I lost my 4 year-old son, to fusion-negative, ARMS three years ago. I did not know that his tumor was fusion negative until I met with Dr. Barr about raising funds for his research. You know, to us, parents, we don't really care what you call it. We just know that our kids have a terrible cancer and that no one knows how to stop it. We just want to save our kids. I hope this finding will help in some way.
I can't help but be cynical - but great, you're gonna rename it according to a different set of criteria. Is that gonna bring my son back or save others?????

Doctor David said...

I'm so sorry that you lost your son to this horrid disease.

You are absolutely right, renaming the disease won't bring your son back. Our hope, though, is that new insights into the biology of RMS might, in fact, help other children in the future. As we learn more about the basic biology of these tumors, we should be able to develop treatments that work differently for different sarcoma diagnoses. Understanding more about the differences between fusion-positive and fusion negative alveolar RMS should one day lead to better treatments. It is that hope, along with our shared anger at this terrible cancer, that drives us to keep trying to do a better job treating children like your son, so that one day no one will have to face what you went through.

Anonymous said...

Hi

Everyone knows about cancer.Cancer is a very dangerous deciease in past and whose are effective in the case of cancer people says he is to near death.
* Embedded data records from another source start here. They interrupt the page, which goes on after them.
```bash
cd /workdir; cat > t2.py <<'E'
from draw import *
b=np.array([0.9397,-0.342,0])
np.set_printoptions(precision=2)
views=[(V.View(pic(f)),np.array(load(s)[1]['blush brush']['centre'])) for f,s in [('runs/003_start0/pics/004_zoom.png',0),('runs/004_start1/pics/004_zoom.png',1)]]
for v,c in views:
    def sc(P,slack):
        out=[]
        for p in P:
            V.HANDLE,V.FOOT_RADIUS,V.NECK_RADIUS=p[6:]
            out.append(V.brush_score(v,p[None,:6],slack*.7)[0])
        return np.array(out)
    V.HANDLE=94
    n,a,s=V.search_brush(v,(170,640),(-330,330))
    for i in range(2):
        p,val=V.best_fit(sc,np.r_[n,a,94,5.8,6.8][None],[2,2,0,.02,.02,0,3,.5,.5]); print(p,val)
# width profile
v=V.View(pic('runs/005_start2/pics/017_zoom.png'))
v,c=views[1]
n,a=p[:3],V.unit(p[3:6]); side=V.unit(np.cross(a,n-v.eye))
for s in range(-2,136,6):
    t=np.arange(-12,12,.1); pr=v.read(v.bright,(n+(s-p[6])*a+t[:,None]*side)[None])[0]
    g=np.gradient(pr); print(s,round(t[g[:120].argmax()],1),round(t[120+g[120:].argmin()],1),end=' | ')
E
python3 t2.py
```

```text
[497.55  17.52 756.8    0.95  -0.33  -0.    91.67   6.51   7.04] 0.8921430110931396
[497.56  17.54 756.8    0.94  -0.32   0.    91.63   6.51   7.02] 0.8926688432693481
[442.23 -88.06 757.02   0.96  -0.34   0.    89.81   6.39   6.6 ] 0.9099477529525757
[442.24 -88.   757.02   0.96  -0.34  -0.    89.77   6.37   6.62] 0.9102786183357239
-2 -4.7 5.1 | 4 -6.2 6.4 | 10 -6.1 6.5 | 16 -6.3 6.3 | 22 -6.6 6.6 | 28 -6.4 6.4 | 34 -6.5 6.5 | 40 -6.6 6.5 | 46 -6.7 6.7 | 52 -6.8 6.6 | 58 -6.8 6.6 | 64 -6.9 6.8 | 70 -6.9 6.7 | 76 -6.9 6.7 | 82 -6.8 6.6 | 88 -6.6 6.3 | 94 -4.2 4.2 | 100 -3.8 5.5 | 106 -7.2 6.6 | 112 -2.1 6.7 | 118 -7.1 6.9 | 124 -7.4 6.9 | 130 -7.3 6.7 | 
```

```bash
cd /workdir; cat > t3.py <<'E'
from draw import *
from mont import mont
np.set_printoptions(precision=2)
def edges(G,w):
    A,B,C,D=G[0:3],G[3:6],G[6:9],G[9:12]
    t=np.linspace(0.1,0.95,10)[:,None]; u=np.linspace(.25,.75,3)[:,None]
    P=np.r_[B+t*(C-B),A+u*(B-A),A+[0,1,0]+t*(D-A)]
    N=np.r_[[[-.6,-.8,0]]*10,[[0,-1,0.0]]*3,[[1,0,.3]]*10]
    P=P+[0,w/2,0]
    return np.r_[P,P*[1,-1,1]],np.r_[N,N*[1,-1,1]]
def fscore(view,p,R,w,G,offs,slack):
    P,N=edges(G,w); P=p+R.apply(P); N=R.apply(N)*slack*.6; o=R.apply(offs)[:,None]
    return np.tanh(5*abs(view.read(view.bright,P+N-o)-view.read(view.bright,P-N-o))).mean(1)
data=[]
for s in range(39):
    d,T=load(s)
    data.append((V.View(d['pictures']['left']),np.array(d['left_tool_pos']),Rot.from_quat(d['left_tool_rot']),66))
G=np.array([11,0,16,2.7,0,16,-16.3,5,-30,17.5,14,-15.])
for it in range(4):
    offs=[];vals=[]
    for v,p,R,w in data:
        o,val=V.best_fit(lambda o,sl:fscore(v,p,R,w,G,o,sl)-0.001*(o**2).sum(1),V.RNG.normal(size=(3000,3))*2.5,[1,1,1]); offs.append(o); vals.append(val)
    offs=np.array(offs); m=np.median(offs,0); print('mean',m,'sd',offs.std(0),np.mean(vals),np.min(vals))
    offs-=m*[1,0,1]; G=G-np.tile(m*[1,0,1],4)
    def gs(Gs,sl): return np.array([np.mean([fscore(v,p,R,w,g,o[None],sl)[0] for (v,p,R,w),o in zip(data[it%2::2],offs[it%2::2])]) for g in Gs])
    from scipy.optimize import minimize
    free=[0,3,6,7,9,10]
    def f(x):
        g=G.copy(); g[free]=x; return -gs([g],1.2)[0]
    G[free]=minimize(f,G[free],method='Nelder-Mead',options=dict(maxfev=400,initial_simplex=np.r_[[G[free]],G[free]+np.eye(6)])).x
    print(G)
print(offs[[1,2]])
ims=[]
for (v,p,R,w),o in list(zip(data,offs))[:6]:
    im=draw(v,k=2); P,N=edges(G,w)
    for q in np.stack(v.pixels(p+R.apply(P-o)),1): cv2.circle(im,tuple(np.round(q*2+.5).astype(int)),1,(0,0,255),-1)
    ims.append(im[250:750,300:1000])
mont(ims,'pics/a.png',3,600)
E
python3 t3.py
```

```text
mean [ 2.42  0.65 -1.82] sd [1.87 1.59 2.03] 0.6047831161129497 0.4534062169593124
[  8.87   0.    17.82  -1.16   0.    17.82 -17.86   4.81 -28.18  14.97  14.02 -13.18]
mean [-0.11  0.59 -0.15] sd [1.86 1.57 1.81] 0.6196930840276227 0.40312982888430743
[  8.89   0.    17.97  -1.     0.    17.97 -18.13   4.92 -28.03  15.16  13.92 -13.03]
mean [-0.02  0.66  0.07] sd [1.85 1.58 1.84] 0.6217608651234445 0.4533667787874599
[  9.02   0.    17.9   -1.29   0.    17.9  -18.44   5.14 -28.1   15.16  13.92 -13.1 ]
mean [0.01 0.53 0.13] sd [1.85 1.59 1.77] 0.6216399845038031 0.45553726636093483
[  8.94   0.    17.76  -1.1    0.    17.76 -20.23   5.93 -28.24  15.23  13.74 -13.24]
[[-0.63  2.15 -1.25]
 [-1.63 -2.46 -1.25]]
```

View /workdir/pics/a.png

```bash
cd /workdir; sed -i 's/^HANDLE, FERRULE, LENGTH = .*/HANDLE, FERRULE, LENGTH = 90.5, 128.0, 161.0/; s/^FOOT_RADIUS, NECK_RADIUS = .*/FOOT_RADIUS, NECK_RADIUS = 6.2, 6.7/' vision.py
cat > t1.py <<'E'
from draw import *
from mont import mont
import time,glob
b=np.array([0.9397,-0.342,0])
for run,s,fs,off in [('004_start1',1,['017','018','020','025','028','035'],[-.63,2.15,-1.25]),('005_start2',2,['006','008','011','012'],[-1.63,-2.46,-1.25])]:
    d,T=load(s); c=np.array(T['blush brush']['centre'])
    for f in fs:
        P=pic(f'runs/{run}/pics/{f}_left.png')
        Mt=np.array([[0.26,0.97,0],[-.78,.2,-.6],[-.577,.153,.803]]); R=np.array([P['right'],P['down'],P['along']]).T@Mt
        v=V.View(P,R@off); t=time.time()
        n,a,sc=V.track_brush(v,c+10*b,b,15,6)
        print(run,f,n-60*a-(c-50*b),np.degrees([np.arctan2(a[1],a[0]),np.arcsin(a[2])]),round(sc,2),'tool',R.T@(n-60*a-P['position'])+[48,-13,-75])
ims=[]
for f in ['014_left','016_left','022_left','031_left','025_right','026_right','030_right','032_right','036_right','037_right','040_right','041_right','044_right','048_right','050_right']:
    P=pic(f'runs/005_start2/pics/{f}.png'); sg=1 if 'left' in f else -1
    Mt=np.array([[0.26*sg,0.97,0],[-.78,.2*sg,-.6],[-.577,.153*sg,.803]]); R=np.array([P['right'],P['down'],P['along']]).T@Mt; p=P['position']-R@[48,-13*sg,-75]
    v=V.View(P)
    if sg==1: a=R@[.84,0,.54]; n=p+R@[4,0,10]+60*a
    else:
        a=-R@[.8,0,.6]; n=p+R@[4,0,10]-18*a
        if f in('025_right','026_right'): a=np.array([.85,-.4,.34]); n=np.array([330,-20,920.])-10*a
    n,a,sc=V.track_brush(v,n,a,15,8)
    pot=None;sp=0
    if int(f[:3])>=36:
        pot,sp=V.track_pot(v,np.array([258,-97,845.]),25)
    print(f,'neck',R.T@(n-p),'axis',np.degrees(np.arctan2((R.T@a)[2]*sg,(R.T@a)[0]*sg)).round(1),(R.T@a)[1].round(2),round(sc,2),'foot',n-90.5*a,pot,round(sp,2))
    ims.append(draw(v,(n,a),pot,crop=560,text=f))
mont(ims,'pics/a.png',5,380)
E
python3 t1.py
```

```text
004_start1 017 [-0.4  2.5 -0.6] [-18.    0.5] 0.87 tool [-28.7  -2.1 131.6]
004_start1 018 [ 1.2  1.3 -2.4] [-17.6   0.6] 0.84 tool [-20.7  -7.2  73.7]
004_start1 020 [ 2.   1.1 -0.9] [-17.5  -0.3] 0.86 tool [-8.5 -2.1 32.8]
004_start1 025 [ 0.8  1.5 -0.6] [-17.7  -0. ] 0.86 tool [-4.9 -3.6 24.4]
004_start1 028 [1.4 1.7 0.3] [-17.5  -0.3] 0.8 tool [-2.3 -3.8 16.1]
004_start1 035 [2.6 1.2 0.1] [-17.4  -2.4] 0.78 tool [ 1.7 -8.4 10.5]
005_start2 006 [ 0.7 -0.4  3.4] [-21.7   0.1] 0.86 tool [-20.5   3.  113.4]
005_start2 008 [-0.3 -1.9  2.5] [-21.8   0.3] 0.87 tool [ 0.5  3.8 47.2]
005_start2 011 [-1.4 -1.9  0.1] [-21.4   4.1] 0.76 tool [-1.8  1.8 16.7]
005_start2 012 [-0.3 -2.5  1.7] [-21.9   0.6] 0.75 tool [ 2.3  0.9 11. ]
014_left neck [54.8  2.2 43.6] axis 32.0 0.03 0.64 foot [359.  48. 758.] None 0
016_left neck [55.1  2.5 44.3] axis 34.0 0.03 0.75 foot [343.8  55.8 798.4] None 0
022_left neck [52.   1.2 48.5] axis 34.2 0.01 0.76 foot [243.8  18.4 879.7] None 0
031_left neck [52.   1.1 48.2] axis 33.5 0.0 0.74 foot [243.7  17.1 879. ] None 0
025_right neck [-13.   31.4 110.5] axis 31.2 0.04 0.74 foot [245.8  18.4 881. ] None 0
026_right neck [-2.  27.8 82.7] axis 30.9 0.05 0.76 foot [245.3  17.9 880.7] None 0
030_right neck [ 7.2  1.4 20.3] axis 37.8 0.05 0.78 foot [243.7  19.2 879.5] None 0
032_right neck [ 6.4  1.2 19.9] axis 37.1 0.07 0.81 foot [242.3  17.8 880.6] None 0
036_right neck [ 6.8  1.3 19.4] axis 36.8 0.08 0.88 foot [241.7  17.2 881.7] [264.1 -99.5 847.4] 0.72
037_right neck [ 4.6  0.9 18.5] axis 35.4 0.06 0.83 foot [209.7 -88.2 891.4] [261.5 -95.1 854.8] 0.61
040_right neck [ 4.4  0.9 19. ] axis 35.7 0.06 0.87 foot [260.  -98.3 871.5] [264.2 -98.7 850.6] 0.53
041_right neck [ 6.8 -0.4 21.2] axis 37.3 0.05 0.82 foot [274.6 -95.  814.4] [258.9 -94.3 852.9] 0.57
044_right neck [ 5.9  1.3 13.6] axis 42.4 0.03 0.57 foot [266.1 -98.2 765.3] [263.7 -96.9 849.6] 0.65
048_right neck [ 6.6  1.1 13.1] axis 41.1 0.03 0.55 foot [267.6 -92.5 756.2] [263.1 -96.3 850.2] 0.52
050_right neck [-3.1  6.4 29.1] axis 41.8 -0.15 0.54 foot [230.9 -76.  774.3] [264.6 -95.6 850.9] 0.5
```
But now many doctor and scientist are research of cancer.They are successful in this research.Now cancer is not a special dicease, it is a normal dicease,"just like temprature.

Anonymous said...

My 5 year old son, Arthur BALCAR-SMITH is fighting Fusion Negative RMS for the third time in 5 years.

He is 8 months into his third year-long COG trial / protocol and in otherwise perfect health like his siblings.

After 5 year, I have never received a questionaire or a blood test and any observation(ie; two children with RMS in a public school of 350 children)is ignored along with any question of cause (ie; Grandfather 40 years Chemical Engineer).

We have banked his tumours with COG for future research. However, no one appear interested in anything other than discussing new RMS classifications, altering definitions and generating lower and lower standards of published papers and research on RMS appear to involve a race between rival lab's as to who can poison or xeno-graft the most rats.

This is not a personal attack, Arthur lost his last "RMS4" Relapse friend this week.